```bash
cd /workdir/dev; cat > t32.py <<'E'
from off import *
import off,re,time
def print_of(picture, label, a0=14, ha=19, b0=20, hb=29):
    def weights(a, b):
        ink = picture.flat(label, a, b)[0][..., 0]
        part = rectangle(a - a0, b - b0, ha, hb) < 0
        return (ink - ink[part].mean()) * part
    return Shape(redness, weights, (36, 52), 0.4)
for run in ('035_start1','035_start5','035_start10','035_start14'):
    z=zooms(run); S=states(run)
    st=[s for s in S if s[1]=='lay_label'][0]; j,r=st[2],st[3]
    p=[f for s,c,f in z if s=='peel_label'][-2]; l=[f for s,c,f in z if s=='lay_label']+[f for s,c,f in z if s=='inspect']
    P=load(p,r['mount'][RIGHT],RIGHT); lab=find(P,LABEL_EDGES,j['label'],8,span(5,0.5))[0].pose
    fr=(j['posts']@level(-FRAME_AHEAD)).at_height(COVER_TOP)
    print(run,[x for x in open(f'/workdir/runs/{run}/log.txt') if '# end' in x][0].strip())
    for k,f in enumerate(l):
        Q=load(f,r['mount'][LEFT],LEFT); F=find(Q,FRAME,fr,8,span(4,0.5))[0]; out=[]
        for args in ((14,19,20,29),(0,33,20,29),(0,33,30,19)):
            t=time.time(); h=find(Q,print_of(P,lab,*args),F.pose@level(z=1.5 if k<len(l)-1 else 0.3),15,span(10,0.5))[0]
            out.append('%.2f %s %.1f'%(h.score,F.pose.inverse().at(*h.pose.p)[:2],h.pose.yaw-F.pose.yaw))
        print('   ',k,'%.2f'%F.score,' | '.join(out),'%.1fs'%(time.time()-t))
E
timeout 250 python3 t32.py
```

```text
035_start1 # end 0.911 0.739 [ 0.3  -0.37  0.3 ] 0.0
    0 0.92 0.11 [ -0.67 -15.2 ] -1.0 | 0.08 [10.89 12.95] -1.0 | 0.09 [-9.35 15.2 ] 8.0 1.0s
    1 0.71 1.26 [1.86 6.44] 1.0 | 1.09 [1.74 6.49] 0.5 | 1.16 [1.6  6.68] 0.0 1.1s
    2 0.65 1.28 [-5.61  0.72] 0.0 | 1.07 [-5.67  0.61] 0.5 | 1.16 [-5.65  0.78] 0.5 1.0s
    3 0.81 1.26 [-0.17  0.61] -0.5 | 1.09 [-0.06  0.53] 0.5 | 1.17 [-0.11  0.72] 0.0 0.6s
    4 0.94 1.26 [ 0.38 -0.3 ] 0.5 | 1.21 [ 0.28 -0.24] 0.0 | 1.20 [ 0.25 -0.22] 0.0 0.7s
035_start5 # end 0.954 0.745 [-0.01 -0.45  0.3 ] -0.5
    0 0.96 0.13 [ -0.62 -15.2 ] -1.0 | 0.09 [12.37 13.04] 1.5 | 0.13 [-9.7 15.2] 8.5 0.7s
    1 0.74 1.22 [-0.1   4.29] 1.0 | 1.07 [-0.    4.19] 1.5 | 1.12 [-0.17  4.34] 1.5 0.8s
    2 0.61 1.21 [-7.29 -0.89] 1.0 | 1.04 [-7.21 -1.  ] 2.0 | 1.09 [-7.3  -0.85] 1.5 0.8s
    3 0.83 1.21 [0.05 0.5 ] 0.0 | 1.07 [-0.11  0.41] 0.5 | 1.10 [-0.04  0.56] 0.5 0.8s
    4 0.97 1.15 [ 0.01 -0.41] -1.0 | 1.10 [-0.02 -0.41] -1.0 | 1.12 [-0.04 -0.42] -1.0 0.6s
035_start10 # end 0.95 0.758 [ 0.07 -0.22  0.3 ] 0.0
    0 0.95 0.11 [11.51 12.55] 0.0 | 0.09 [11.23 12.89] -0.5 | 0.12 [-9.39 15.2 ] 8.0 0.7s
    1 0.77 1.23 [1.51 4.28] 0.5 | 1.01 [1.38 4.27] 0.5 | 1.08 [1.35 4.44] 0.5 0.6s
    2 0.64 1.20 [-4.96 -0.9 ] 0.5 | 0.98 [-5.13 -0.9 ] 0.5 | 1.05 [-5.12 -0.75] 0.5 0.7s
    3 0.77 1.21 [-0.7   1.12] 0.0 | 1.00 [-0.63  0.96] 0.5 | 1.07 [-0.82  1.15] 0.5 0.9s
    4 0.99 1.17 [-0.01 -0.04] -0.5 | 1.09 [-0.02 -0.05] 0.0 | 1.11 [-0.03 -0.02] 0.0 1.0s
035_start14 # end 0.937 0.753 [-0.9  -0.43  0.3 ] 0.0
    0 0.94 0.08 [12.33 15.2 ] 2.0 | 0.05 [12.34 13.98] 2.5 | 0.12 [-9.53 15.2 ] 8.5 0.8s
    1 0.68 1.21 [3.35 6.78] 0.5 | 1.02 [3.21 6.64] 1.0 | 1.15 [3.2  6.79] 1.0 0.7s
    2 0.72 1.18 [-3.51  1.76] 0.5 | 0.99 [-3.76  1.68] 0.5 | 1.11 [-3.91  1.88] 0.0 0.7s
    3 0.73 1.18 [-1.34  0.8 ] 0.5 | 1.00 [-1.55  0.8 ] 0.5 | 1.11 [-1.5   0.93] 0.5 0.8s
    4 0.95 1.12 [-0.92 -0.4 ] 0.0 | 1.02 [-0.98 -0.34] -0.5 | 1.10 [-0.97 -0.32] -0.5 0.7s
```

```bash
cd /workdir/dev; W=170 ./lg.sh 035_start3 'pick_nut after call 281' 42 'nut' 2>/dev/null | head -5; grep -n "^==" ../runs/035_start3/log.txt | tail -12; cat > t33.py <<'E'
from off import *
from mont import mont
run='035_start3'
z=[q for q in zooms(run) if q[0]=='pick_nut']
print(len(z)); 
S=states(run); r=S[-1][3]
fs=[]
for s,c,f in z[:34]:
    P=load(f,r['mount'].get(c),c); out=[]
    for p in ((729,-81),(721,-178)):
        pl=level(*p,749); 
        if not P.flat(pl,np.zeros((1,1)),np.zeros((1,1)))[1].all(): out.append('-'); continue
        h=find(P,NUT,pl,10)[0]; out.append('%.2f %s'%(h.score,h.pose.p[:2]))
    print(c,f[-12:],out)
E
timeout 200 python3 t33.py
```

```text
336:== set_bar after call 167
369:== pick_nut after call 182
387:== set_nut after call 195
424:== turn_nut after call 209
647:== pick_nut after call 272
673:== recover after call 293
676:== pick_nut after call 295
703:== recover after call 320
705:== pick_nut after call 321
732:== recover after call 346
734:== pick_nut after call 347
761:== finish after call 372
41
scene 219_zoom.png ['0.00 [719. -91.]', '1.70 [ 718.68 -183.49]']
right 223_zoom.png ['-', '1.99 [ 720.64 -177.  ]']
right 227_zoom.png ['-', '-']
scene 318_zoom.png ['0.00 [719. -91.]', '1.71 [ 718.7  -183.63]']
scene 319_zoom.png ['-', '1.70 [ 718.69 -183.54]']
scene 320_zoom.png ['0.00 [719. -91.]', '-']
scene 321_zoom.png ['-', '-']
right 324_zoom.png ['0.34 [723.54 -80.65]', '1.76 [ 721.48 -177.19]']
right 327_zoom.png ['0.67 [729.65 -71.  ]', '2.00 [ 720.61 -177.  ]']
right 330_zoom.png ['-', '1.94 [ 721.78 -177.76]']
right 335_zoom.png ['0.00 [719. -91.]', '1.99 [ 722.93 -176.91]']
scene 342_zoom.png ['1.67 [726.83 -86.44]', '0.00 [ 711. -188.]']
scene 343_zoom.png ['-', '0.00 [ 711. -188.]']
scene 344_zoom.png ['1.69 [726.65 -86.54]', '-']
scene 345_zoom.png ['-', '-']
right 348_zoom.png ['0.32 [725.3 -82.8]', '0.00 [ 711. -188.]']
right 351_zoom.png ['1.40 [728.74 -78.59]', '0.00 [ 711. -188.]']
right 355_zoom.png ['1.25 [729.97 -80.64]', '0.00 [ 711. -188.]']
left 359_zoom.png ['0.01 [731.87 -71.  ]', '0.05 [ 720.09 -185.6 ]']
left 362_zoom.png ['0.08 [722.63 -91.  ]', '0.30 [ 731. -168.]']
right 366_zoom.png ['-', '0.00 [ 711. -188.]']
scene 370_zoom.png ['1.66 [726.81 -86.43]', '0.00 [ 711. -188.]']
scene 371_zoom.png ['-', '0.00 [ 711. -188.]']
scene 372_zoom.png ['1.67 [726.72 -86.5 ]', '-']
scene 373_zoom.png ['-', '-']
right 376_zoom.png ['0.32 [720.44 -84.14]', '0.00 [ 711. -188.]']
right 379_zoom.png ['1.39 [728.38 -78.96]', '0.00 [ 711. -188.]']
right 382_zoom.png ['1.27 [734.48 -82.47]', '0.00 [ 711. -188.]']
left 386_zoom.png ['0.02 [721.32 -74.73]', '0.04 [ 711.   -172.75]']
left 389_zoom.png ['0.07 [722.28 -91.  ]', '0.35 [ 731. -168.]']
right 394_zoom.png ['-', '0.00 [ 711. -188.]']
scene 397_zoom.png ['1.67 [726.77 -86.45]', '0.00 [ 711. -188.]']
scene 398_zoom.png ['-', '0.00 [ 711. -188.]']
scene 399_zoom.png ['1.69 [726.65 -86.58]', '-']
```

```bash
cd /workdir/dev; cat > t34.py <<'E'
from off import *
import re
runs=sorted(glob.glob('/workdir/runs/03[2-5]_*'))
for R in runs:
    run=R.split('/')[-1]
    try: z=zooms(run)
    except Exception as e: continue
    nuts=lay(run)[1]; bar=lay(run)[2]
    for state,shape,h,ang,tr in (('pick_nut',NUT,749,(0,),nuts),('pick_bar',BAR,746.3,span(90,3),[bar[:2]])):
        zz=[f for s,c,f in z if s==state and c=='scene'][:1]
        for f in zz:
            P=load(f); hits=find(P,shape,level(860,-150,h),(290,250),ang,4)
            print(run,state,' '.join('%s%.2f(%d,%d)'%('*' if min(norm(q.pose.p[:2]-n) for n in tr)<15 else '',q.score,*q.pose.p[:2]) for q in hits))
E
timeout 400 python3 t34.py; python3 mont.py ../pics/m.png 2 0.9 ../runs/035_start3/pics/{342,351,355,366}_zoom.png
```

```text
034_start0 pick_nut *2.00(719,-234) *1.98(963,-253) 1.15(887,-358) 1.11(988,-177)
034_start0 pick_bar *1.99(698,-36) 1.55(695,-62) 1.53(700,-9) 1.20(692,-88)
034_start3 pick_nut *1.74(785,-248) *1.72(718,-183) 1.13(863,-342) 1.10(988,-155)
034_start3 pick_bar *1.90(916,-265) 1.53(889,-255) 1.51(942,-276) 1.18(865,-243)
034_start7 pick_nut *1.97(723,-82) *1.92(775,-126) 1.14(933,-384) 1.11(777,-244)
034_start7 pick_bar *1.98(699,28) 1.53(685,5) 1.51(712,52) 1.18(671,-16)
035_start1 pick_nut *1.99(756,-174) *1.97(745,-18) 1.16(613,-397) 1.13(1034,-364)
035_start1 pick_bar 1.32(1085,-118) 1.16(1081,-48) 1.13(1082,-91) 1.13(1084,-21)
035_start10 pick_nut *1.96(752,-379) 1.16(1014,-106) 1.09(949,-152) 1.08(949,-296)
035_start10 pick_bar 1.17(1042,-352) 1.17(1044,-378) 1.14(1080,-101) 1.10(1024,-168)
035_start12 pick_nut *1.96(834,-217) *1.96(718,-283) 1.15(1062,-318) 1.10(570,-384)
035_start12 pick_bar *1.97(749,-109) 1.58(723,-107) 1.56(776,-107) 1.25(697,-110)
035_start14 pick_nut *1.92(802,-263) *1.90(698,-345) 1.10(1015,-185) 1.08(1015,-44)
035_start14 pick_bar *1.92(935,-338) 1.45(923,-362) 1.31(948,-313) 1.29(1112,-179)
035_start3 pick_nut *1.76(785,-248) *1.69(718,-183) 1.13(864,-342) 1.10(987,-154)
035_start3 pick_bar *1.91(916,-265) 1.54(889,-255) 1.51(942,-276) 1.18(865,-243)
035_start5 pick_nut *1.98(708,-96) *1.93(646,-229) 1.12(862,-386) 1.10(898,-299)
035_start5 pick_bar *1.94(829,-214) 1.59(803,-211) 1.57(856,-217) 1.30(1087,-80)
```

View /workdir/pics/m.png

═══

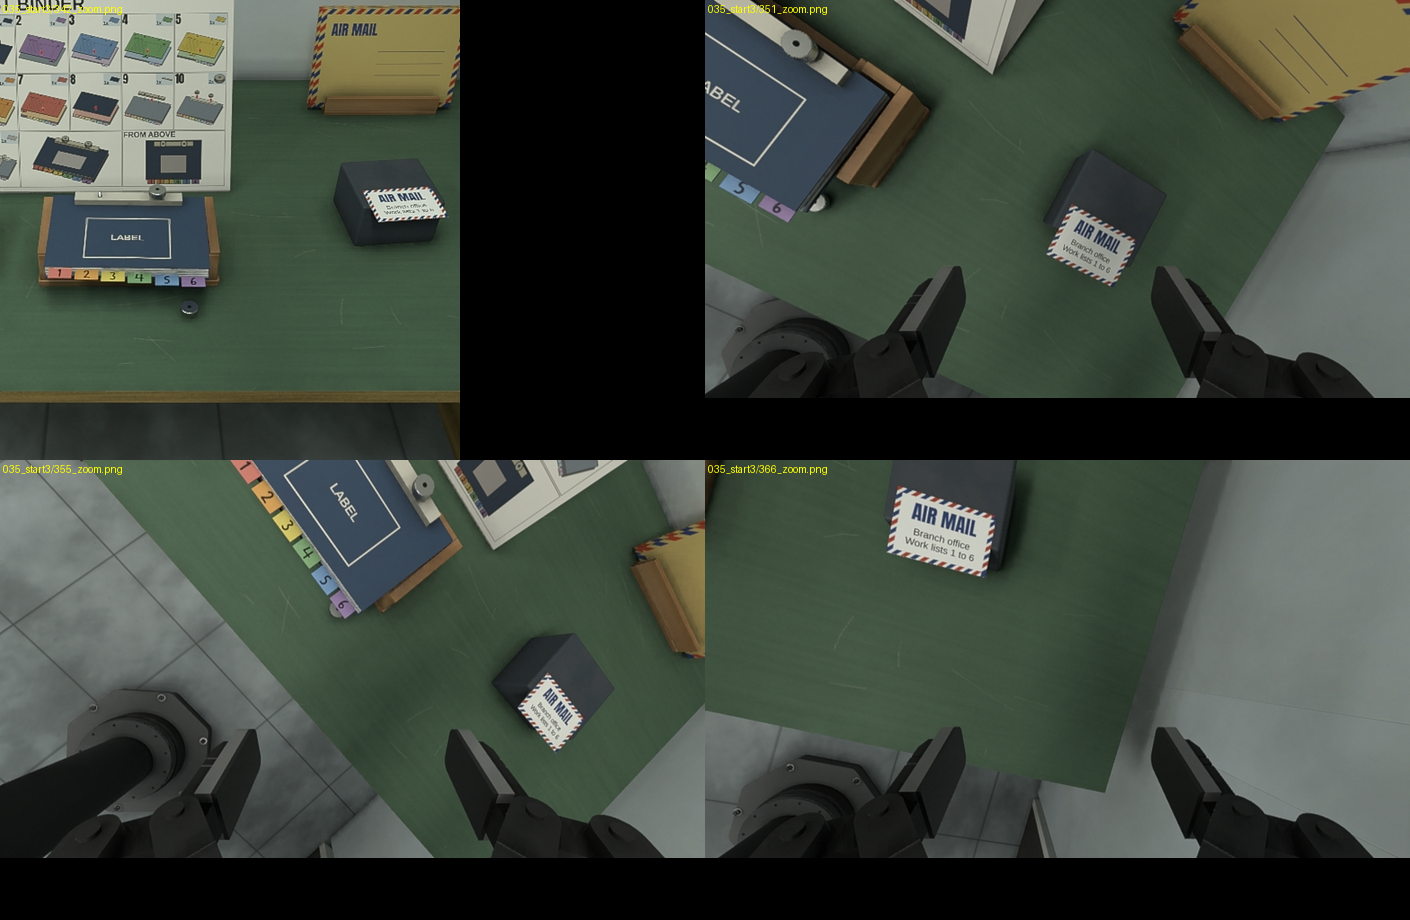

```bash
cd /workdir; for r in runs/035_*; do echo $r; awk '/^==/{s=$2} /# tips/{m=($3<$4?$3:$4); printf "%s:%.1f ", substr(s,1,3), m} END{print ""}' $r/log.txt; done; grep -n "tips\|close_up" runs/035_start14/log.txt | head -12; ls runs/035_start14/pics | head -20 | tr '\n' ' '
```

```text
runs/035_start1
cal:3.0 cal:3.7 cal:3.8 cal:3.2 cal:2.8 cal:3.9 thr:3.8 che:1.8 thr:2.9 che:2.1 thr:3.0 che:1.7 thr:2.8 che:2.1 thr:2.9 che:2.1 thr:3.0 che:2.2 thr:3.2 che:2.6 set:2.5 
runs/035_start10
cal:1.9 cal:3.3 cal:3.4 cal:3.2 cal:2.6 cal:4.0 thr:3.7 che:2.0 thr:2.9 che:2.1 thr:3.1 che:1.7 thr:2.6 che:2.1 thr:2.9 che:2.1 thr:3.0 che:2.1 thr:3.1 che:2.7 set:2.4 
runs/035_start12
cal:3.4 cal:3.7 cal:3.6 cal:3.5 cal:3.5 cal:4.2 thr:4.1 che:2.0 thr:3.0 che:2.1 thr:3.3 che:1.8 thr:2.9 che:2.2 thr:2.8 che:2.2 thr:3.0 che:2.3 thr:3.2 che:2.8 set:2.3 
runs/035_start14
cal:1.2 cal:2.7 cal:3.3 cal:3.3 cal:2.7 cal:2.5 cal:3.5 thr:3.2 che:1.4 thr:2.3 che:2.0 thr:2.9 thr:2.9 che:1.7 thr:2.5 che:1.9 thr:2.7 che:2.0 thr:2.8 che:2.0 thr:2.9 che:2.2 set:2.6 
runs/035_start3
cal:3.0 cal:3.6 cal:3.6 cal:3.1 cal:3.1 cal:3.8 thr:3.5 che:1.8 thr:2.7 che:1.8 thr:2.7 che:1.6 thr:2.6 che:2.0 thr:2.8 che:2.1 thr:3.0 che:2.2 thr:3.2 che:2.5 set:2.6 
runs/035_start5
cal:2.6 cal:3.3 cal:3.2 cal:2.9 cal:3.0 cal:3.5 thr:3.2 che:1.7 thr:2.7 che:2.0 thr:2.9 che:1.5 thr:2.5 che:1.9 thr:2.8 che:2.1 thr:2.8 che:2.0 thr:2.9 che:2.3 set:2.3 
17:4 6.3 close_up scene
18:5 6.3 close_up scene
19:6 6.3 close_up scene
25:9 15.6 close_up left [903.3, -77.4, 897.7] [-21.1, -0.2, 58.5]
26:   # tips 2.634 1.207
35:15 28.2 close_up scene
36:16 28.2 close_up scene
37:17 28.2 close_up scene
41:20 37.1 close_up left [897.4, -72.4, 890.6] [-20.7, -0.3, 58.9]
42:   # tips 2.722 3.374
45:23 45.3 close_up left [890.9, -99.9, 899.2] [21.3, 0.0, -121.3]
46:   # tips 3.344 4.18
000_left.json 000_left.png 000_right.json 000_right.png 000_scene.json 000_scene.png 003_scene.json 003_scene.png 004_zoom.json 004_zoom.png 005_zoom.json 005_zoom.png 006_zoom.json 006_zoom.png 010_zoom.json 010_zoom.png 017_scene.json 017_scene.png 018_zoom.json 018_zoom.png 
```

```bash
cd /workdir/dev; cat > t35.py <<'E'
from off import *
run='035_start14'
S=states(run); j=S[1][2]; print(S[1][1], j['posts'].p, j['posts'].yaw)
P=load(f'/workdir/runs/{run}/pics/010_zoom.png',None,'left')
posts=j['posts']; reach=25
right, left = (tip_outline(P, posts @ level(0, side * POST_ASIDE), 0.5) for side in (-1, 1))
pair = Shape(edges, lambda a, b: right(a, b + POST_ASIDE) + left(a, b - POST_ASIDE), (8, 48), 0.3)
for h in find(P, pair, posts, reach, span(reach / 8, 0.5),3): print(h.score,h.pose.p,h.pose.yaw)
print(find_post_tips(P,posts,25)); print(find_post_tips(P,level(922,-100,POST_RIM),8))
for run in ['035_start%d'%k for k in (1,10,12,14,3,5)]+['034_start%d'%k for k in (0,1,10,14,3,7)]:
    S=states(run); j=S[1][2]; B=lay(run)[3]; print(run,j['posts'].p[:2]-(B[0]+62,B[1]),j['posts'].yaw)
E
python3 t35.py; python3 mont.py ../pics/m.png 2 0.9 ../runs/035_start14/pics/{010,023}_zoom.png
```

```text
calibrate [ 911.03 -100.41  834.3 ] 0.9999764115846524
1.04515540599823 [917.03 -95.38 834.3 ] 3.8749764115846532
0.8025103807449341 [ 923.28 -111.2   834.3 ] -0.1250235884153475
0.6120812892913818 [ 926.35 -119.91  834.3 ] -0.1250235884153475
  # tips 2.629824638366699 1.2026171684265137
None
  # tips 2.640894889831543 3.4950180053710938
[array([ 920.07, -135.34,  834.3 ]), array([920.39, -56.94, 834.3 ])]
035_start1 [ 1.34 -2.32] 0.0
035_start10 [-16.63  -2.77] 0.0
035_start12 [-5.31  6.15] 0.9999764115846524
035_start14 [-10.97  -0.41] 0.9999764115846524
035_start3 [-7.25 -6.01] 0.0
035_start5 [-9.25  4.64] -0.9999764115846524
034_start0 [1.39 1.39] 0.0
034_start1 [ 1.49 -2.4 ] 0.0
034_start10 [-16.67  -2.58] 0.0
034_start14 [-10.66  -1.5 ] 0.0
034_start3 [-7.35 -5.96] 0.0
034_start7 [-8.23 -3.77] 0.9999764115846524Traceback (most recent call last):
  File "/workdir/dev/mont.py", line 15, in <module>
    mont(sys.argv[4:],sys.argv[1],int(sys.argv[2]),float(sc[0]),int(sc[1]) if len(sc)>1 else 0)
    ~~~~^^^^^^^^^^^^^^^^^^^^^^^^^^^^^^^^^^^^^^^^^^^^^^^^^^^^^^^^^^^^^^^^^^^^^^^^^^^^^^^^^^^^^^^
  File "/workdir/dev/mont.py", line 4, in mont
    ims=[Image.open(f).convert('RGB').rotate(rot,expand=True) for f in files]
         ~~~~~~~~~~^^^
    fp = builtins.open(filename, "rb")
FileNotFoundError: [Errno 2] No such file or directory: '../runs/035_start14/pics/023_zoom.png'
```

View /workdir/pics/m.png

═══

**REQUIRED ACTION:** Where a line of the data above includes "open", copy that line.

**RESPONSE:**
    print(run,[x for x in open(f'/workdir/runs/{run}/log.txt') if '# end' in x][0].strip())
    ims=[Image.open(f).convert('RGB').rotate(rot,expand=True) for f in files]
    fp = builtins.open(filename, "rb")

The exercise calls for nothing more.